In this go-round of his clean, classic, bop-styled jazz, he’s got three long-time partners making up his Quartet: bassist Chris Van Voorst Van Beest, who goes as far back as 2000’s Remember right through to Statement; pianist Frank Carlberg, who also was on Remember, and with Van Beest again on Breath, in 2003, plus Blackbird Suite (1997) and Consideration (1999); and tenor saxophonist Andrew Rathbun, who was on Breath, as well. 

They were comfortable together 15 years ago, so it’s no wonder they sound effortless now. One of the more enjoyable aspects of the album is the anticipation of who’s going to be featured on which song and what each player is going to do with that freedom.

Allen Ginsburg went so far as to say in The Paris Review of Kerouac that he was “the only master of the haiku” in the United States (talk about hyperbolic), but it’s certainly true that the form played to Kerouac’s desperate need to boil a subject down to its essence. Similarly, Grover and company are masters of saying much with few notes. The drum break in “Soup” rolls and skips in the snare and toms, but is really all about the nonchalant cymbal work, unpredictable like a flickering fire. “Waning Moon” opens with Rathbun tossing notes into the air only to let them drop with parachutes attached. And Van Beest finishes it with a spare solo that’s sublime in its reserve.

[Editor’s Note: Steve took down the original piece I had embedded from the album, so here’s a tun he still has up, called “Don Won.”]

There are any number of nods to nature and the seasons here, too.
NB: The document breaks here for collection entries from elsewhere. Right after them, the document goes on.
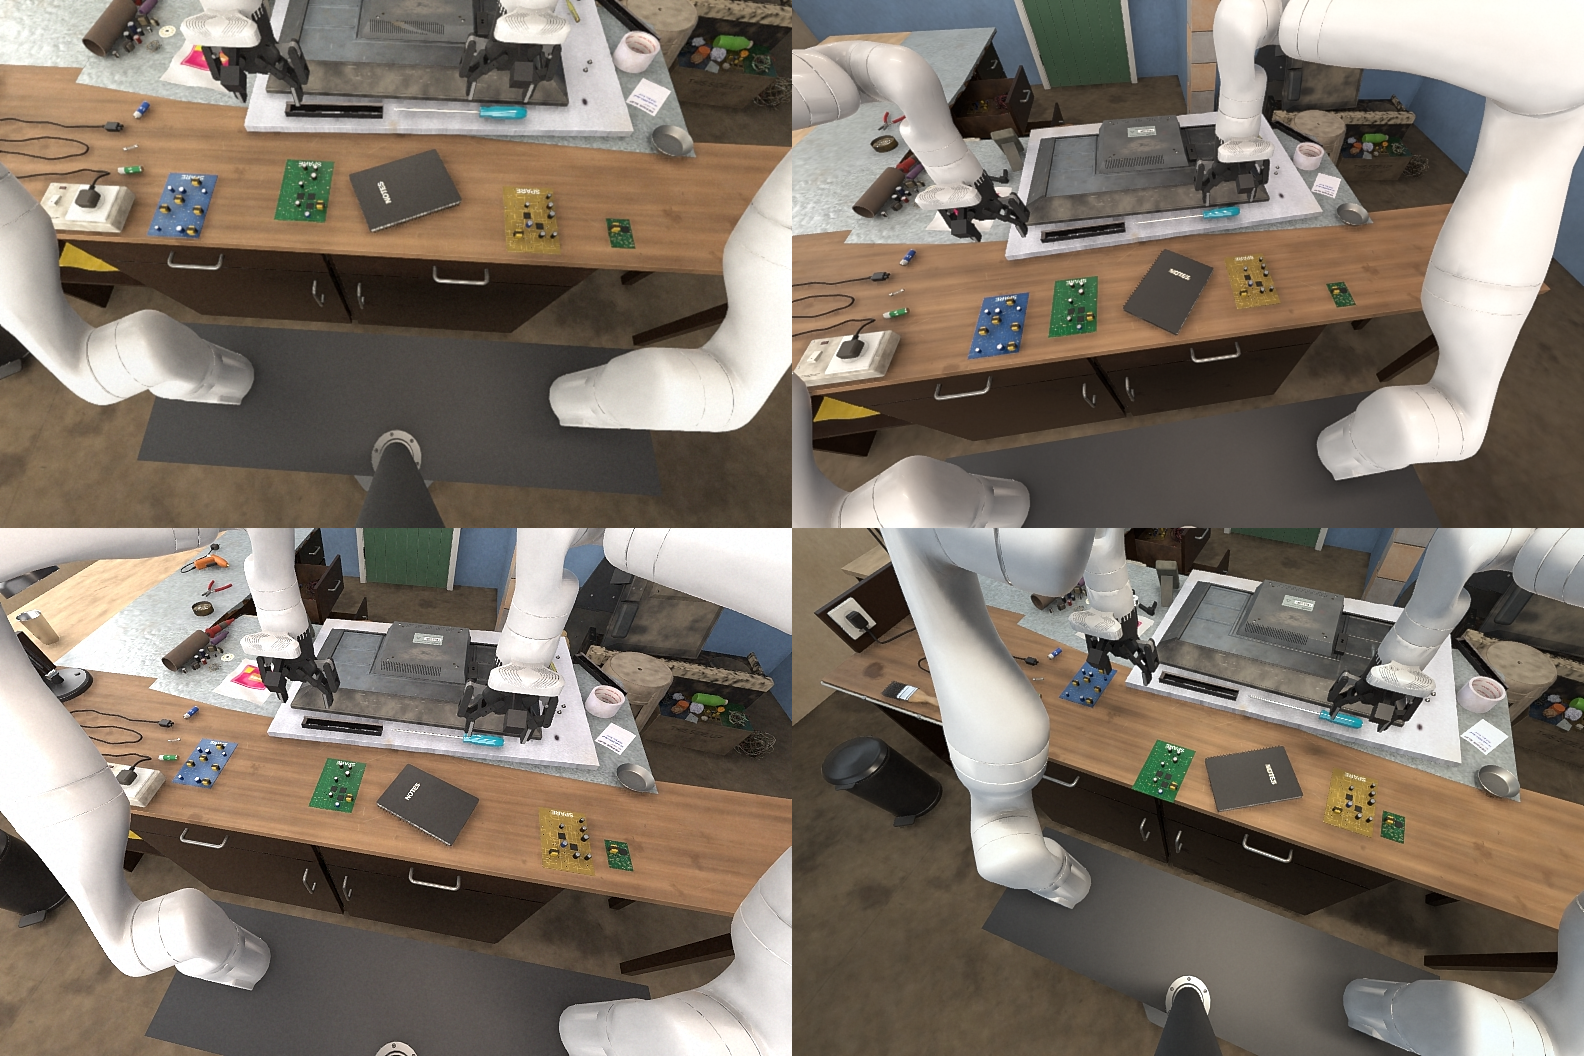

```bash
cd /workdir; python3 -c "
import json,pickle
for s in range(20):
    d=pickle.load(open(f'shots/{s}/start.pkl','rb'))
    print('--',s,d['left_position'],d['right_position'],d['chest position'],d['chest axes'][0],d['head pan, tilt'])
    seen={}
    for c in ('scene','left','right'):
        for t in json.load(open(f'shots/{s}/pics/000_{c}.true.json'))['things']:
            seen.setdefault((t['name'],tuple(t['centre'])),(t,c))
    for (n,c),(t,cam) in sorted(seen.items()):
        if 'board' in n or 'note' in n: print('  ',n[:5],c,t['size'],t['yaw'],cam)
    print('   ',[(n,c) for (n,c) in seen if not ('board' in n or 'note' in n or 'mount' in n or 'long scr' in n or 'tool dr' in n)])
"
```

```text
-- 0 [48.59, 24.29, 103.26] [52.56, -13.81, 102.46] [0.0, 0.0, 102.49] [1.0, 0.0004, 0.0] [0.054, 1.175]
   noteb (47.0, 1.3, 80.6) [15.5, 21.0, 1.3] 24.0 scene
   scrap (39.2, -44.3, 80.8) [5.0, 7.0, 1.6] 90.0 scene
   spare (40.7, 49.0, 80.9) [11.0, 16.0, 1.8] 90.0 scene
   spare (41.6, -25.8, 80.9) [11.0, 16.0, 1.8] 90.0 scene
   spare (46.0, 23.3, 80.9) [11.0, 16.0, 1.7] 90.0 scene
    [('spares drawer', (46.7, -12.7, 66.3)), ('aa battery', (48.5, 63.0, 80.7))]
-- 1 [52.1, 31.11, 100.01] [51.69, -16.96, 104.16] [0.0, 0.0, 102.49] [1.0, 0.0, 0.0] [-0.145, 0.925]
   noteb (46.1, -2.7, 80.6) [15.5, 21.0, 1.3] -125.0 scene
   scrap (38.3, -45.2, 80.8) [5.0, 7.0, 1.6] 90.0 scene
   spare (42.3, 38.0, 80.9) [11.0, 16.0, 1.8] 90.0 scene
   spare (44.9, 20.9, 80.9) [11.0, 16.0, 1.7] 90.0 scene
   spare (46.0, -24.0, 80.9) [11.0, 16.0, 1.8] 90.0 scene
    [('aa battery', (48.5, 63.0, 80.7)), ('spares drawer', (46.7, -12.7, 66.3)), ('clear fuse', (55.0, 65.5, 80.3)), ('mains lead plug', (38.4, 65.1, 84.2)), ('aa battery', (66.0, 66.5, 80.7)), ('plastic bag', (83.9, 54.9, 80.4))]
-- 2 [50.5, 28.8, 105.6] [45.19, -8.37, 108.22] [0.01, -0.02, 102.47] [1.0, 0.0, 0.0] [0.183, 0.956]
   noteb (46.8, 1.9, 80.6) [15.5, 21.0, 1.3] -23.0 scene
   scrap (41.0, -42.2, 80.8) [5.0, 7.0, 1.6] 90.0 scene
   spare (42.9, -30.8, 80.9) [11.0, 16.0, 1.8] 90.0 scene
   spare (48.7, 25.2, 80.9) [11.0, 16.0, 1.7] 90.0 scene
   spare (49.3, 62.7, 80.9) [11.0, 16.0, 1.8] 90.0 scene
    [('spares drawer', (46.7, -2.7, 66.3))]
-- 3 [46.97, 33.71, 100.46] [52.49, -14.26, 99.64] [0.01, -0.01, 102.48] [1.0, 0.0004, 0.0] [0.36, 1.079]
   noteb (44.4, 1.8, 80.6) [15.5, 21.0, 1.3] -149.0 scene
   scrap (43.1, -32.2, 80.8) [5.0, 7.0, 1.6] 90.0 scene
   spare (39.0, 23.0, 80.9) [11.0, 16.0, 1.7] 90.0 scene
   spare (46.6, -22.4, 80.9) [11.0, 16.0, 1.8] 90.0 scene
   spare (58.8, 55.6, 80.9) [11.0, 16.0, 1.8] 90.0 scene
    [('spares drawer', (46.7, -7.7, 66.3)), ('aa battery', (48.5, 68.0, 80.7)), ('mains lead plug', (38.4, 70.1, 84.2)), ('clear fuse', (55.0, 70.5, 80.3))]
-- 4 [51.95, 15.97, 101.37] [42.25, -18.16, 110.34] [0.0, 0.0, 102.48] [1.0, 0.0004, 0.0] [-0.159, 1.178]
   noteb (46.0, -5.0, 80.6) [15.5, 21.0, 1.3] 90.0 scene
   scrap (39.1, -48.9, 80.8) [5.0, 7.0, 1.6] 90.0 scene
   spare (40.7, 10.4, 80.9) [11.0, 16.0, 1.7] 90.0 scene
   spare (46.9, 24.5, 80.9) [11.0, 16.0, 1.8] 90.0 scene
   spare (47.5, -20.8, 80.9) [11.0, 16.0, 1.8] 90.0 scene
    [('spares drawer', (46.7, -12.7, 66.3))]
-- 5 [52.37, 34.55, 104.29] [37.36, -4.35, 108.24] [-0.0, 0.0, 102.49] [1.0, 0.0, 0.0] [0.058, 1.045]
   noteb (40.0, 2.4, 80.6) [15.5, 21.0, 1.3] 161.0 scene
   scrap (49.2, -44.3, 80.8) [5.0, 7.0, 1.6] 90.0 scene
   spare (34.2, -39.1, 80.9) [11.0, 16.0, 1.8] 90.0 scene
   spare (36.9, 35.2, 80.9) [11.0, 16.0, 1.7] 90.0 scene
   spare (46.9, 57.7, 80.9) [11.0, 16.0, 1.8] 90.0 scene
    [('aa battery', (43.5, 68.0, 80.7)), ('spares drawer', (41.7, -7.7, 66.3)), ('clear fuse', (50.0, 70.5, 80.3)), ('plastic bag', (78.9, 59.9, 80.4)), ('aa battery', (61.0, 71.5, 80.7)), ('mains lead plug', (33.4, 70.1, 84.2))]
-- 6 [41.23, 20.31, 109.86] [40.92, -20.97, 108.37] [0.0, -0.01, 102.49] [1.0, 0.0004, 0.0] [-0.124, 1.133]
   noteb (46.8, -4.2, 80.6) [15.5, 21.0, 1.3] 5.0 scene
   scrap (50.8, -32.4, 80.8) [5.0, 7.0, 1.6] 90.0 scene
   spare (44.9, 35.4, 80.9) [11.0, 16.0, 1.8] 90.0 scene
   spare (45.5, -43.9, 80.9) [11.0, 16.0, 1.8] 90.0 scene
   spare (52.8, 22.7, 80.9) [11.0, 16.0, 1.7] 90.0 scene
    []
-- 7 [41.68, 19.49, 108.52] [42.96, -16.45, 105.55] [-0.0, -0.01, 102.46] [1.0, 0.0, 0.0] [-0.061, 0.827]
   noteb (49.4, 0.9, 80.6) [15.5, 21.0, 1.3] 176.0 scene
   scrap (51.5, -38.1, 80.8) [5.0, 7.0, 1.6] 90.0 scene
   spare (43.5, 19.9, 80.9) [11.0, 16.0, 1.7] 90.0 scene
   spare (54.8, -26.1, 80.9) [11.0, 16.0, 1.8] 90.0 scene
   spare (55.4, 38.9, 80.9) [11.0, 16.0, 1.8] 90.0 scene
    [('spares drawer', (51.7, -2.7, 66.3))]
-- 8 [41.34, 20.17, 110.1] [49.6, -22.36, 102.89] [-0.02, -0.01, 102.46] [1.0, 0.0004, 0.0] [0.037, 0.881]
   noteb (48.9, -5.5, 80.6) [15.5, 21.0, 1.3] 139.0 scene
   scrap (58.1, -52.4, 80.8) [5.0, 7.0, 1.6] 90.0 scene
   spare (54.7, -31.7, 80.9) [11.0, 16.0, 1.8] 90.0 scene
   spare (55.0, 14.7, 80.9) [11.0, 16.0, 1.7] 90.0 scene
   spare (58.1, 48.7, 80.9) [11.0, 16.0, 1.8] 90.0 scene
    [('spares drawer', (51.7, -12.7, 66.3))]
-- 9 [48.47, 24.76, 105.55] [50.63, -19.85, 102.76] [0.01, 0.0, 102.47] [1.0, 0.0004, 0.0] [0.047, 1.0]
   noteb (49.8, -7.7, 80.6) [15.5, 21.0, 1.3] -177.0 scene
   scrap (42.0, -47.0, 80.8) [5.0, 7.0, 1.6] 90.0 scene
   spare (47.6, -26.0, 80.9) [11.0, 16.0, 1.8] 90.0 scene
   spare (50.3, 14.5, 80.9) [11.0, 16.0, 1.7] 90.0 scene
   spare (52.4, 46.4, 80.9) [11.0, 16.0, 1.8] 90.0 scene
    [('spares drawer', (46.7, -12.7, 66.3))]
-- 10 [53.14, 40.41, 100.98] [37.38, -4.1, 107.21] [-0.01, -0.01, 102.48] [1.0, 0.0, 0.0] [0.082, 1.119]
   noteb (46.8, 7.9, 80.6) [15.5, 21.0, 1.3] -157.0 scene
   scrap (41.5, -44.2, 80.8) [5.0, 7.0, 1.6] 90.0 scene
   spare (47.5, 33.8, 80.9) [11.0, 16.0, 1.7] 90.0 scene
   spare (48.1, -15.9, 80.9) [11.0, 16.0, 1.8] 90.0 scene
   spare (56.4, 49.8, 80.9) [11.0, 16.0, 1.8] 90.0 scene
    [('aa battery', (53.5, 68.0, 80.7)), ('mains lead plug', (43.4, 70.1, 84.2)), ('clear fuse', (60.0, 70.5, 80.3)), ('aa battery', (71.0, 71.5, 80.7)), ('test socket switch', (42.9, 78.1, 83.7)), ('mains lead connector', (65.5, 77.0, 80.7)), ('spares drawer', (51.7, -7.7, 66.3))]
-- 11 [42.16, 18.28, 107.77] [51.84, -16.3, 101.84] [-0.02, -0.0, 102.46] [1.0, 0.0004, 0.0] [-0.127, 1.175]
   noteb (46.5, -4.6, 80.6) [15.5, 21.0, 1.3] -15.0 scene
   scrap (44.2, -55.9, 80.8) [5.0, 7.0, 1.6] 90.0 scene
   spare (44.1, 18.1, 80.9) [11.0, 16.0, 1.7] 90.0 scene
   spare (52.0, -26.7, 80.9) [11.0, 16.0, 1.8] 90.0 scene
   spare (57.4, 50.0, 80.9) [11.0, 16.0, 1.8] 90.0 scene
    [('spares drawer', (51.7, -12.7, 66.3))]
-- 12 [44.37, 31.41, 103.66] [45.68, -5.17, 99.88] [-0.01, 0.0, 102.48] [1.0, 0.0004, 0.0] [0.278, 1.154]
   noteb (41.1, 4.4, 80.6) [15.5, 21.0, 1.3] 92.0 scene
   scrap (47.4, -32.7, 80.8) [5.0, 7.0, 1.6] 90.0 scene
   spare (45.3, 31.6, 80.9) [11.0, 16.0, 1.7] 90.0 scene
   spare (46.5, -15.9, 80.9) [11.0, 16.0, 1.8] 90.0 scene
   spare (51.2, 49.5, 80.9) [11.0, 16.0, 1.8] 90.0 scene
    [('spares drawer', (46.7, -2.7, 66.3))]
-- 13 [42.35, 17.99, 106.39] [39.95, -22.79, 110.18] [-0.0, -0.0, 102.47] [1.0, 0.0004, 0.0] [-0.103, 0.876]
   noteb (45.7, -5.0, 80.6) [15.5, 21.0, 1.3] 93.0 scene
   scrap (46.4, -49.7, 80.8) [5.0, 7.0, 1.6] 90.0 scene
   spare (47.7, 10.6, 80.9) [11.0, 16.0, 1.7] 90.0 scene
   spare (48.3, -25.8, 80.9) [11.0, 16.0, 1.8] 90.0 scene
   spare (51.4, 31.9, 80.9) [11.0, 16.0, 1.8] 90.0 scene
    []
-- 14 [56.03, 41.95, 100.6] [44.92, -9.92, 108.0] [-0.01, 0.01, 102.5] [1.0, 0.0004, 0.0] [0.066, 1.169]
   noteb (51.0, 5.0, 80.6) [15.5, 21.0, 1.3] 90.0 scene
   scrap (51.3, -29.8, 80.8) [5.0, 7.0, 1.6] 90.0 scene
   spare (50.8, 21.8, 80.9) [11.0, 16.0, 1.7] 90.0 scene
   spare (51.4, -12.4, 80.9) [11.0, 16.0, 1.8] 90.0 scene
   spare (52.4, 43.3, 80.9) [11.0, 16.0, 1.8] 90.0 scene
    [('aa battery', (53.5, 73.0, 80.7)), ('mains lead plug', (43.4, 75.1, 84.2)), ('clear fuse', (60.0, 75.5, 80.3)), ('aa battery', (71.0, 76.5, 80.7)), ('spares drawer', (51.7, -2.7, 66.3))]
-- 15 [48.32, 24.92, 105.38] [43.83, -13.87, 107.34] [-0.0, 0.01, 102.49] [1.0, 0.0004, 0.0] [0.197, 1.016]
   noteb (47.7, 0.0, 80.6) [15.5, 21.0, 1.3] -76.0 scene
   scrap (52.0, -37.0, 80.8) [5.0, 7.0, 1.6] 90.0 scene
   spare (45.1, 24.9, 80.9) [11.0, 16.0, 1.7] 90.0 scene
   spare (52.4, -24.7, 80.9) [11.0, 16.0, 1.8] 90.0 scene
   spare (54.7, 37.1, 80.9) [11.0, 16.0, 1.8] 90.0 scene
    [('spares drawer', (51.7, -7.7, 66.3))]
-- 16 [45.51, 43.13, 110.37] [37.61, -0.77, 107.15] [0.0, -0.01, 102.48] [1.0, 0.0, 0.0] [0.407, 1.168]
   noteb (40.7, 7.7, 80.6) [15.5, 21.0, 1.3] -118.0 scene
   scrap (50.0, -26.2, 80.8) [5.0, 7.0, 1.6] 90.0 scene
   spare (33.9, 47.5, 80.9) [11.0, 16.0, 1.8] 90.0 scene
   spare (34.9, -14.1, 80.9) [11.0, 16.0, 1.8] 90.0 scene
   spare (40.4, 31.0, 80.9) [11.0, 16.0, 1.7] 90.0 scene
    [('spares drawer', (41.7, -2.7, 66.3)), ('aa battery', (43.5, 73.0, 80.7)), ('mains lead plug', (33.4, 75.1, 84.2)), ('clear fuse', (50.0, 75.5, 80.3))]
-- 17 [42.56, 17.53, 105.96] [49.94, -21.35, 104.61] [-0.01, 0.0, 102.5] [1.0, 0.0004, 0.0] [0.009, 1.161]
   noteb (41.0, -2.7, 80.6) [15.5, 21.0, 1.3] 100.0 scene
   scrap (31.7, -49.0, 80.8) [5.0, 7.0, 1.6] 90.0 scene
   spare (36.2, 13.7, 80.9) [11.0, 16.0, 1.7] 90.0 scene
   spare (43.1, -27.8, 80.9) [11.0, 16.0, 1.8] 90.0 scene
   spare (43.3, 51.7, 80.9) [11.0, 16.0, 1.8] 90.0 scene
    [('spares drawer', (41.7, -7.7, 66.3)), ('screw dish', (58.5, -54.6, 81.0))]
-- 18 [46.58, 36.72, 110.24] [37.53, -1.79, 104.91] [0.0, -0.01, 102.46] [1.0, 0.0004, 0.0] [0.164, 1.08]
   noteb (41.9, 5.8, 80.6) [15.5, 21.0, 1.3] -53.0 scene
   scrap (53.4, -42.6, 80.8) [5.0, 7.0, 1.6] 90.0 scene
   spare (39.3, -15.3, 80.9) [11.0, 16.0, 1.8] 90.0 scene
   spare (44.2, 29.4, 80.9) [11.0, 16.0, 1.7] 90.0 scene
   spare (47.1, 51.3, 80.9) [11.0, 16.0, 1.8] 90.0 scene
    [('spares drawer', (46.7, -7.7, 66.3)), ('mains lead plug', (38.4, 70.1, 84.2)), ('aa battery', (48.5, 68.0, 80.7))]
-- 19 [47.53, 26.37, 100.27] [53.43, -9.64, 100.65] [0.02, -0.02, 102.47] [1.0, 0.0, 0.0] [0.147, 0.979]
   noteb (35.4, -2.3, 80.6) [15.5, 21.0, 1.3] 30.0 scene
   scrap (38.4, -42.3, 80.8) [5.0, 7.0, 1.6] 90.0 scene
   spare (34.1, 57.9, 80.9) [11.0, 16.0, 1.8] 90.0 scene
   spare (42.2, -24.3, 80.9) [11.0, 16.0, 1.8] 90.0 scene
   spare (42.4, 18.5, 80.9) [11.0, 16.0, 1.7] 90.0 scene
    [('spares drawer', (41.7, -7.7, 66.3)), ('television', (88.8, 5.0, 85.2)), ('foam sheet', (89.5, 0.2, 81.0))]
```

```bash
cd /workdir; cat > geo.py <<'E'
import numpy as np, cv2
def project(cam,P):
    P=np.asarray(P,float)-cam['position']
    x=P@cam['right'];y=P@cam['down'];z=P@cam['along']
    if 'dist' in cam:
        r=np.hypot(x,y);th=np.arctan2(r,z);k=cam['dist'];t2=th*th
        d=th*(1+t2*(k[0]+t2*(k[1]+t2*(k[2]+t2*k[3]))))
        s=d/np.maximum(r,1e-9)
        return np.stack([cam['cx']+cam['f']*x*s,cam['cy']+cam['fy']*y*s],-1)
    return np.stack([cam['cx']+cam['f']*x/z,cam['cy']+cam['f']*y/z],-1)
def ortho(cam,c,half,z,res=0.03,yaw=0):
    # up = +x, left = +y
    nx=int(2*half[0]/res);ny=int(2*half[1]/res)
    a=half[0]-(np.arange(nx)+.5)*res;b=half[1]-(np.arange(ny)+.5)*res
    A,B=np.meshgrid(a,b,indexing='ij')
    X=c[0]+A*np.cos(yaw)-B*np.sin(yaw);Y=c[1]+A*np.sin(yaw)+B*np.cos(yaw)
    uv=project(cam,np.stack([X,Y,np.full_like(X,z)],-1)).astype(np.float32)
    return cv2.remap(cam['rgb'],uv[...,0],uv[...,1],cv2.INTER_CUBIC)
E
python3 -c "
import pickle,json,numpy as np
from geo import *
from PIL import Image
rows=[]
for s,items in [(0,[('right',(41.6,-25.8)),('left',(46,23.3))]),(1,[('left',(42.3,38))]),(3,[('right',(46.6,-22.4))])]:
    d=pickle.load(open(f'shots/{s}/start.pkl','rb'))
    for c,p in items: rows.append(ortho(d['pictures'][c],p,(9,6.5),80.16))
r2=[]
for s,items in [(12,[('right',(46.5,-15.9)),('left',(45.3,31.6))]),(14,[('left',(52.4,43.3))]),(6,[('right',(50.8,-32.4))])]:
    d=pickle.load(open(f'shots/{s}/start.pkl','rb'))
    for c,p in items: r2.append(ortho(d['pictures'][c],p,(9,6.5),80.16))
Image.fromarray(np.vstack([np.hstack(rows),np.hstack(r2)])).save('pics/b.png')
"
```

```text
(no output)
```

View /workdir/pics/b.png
The album’s opening tracks, “The River’s Edge” and “The Waters,” are both full of raging rapids, Rathbun firing into “Edge” and hopping from rock to rock in “Waters.” Grover is particularly lyrical in the latter tune, using his sticks on the cymbals to introduce the piece like a Greek chorus and then guide it to a sputtering halt at the finish, the stream never quite making it to the ocean.

And in “Little Birds” Carlberg’s high-up piano work is every bit the delicate and wet sparrow feet of zen poet Shiki, oft-referenced by the beats.

Rathbun’s sax there might be a touch over the top, squawking like a seagull, and the pull back four minutes into “Mist” is more movie-soundtrack than you’d normally hear on a Grover album, but the conversation between Rathbun and Carlberg in “Mist” is like something out of a David Mamet script and Carlberg’s open of “The Delusion of Existence” is Kerouac’s wildflower on the side of a mountain, humble and meditating and maybe just a little bit glum.

Yes, Kerouac was fond of pondering solitary items against the backdrop of wide expanse, and perhaps what Grover does best in his composition is create moments where you can’t imagine anything else going on in the world but that particular instrument being played at that particular time.

Seventeen syllables? That’s more than enough.

(Special thanks in this piece to Penguin’s Book of Haikus, by Jack Kerouac, edited by Regina Weinreich.)